Precise Measurement of Cosmic Ray Light and Helium Spectra above 0.1 Peta-electron-Volt
LHAASO collaboration
TL;DR
This work delivers a precise measurement of the cosmic-ray light component and, by subtraction, the helium energy spectrum in the knee region using the LHAASO KM2A-WFCTA hybrid system with a consistent energy scale. By exploiting a light-component selection and a robust energy-reconstruction framework, the authors extract a helium spectrum that exhibits a pronounced hardening at $E_h$ and a knee at $E_k$, aligning with multi-species rigidity considerations yet revealing complex, non-monotonic dominance transitions with energy. The analysis includes iterative refinements of the proton spectrum via an $H/He$ method, comprehensive systematic assessments across hadronic-interaction models, and the development of updated composition models to reduce model-dependent uncertainties. These results imply multiple Galactic CR source populations and provide stringent constraints on hadronic interactions, propagation, and acceleration scenarios in the knee energy range.
Abstract
We report a measurement of the cosmic ray helium energy spectrum in the energy interval 0.16 -- 13 PeV, derived by subtracting the proton spectrum from the light component (proton and helium) spectrum obtained with observations made by the Large High Altitude Air Shower Observatory (LHAASO) under a consistent energy scale. The helium spectrum shows a significant hardening centered at $E \simeq$ 1.1 PeV, followed by a softening at $\sim$ 7 PeV, indicating the appearance of a helium `knee'. Comparing the proton and helium spectra in the LHAASO energy range reveals some remarkable facts. In the lower part of this range, in contrast to the behavior at lower energies, the helium spectrum is significantly softer than the proton spectrum.

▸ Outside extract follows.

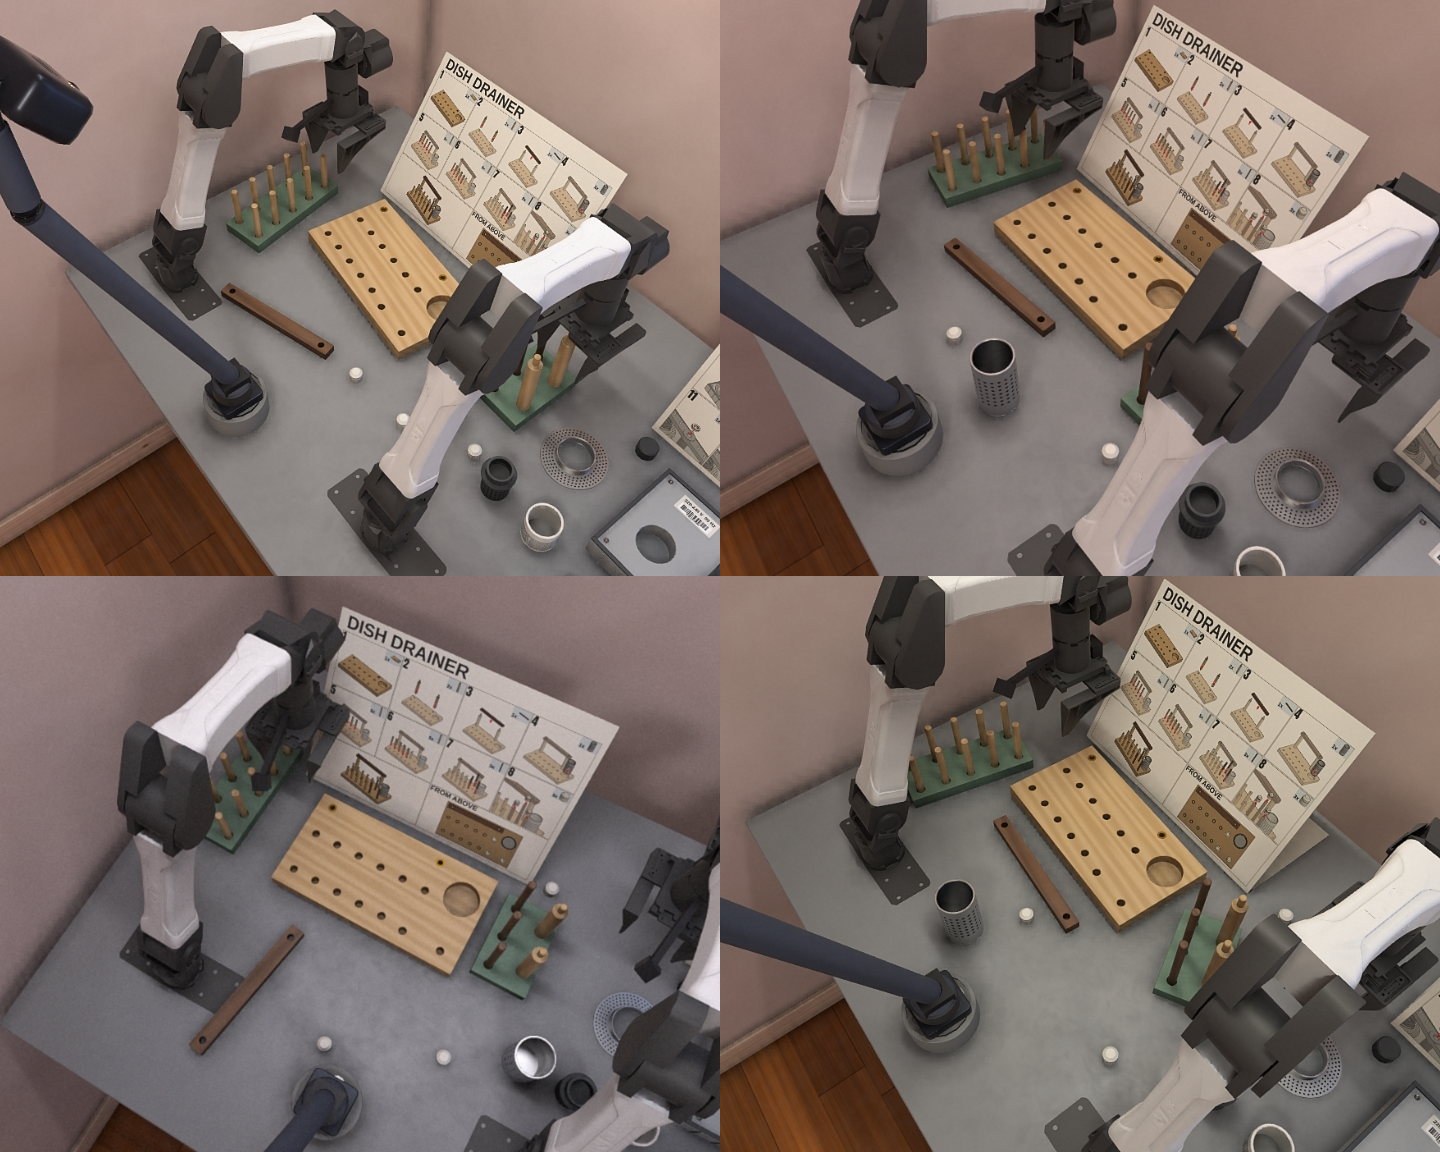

This results in protons overtaking helium nuclei and becoming the largest cosmic ray component at $E \simeq$ 0.7 PeV. A second crossing of the two spectra is observed at $E \simeq$ 5 PeV, above the proton knee, when helium nuclei overtake protons to become the largest cosmic ray component again. These results have important implications for our understanding of the Galactic cosmic ray sources.